Meaningful differentiators of professional services firms
Too many professional services firms spend far too long trying looking for one out-of-the-box differentiator to beat all the rest. Only rarely is it possible.
Some professional services firms make the lame claim that their differentiation is their people. Let’s face it, all people are different, but good and great and kind and generous and community-spirited and glamorous and well-connected and committed and ethical and friendly folk are in just about every professional services firm.
Here’s what our research reveals as powerful differentiators which corporate and institutional clients can both discern and regard as important.
Most importantly, this cluster of six differentiators drives their buying behaviour.
- Understanding the client and their business – not just superficially, but intimately.
- Always putting the client’s interests first.

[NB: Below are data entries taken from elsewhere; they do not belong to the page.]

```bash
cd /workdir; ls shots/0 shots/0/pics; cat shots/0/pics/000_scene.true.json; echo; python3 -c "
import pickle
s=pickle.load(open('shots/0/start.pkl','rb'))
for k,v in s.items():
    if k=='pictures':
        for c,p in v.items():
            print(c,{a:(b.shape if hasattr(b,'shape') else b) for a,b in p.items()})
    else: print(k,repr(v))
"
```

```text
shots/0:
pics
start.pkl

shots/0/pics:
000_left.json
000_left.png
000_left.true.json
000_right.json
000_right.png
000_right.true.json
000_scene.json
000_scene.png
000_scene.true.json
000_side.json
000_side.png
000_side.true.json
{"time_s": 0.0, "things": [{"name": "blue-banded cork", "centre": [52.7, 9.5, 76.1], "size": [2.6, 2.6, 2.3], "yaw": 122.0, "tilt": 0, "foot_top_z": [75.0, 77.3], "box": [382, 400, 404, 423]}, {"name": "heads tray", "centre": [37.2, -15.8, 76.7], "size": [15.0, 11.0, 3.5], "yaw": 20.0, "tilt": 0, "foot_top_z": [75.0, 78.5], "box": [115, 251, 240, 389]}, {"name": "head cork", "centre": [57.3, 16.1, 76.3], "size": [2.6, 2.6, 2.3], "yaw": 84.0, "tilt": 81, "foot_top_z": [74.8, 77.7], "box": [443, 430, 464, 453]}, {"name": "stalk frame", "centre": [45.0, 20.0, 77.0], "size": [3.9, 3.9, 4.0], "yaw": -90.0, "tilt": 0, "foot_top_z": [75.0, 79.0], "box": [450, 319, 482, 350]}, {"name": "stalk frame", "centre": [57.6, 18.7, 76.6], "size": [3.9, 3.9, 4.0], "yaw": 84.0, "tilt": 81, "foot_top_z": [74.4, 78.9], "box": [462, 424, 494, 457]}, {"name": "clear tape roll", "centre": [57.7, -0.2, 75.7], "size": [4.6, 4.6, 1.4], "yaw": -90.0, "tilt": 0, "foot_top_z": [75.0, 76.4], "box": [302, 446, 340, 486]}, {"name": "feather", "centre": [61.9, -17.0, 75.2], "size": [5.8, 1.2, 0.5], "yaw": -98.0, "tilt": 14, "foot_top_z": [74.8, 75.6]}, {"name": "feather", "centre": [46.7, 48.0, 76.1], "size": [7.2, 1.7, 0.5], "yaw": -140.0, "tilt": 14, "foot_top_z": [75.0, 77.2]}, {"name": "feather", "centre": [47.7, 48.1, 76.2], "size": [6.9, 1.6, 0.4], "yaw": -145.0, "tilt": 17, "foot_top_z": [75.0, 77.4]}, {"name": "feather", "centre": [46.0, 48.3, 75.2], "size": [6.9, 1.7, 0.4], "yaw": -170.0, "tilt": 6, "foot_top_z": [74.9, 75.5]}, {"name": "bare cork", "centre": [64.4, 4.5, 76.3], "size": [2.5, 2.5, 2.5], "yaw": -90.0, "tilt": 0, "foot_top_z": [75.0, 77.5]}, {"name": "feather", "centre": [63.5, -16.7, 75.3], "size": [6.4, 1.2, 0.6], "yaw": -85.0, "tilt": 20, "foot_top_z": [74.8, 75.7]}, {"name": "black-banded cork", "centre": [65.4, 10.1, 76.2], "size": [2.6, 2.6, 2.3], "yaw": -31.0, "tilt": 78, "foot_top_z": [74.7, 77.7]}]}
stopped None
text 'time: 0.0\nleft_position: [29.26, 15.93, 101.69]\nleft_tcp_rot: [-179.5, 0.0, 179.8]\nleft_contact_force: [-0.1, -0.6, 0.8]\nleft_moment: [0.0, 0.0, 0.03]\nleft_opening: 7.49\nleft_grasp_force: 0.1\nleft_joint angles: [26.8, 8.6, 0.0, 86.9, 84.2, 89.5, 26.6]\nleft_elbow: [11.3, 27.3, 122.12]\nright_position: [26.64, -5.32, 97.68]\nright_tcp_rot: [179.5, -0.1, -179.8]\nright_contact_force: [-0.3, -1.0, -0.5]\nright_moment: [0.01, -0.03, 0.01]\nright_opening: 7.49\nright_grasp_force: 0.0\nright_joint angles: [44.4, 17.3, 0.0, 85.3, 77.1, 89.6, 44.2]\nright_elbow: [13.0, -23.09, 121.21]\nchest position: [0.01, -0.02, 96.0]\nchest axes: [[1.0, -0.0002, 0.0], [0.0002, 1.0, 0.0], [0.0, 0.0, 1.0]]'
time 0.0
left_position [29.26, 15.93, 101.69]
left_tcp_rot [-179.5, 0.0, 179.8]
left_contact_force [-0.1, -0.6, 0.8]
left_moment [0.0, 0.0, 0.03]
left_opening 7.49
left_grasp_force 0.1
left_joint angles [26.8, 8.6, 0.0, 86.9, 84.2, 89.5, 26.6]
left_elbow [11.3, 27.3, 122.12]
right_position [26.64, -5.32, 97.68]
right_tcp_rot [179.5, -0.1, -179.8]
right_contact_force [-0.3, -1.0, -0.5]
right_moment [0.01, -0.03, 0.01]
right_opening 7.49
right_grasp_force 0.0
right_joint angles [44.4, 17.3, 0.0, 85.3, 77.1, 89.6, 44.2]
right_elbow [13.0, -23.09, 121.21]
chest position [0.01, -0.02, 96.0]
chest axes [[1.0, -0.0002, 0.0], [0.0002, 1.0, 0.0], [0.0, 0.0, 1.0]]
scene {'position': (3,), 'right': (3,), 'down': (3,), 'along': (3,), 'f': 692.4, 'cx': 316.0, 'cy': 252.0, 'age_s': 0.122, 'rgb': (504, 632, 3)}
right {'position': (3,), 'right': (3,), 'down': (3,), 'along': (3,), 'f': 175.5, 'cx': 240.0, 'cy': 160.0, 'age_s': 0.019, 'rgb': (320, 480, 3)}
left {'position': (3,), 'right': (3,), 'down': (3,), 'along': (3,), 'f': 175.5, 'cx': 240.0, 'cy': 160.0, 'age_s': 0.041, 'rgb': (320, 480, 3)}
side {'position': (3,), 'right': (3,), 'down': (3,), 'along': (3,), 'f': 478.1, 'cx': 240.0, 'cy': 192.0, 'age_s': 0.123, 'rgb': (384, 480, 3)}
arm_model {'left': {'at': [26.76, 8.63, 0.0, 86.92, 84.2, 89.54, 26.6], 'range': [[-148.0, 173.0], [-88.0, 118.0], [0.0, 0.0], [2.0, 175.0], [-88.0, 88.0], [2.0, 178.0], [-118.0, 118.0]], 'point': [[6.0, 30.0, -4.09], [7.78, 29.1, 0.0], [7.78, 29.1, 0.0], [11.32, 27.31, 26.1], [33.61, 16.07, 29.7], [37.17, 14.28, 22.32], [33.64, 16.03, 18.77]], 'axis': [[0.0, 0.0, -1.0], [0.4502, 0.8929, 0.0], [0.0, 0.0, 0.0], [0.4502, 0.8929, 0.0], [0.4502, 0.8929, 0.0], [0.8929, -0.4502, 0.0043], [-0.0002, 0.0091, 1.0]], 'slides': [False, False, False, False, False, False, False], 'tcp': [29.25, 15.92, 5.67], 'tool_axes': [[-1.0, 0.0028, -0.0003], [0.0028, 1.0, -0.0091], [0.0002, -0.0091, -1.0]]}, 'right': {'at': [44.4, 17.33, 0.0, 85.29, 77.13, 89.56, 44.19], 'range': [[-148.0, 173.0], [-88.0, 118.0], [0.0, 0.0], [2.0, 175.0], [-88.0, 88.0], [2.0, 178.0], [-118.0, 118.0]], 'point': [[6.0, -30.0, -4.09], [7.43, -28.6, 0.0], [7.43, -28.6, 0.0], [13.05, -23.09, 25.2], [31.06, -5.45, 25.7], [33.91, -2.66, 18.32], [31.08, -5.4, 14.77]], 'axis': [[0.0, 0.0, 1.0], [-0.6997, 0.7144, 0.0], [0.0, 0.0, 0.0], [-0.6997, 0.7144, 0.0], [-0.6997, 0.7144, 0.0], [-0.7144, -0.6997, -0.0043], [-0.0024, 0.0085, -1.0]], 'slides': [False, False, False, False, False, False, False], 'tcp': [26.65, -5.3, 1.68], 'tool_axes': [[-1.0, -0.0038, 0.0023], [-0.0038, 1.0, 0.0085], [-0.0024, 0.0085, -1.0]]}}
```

- Delivering value for money – and being accountable for results and outcomes connected with their investment in your work.
- Your strong commitment to help – enthusiastic support for them, willingness to work with them to realise their purpose, and never shying away from the task.
- Ease of dealings and communicating well – making it comfortable for them.
- Flexibility – doing it their way and accommodating client needs and changes.
There is a second cluster of differentiators of professional services firms which clients also detect.
For most clients surveyed, these differentiators are less closely linked to their current buying behaviour and intentions regarding selection of future professional services providers.
- Technical expertise – mostly a given, however, in rare areas, this is the key differentiator.
- Technology – nice to have, but not core to most service segments.
- Brand, profile, and reputation – many brands are acceptable to most of these consumers and reputation impacts more in the negative than positive.
- Range of services – the quest of so many professional services firms for the “one stop shop” is not valued by many large consumers.
- Wide geographical reach – highly relevant only to a restricted subset of these clients.
- Quality systems – clients mostly can’t tell whether they make any difference at all but think they’re probably a good thing.
The lesson: if you want meaningful differentiation, focus your efforts on the first six items which we find closely link to buying behaviour among corporate and institutional clients.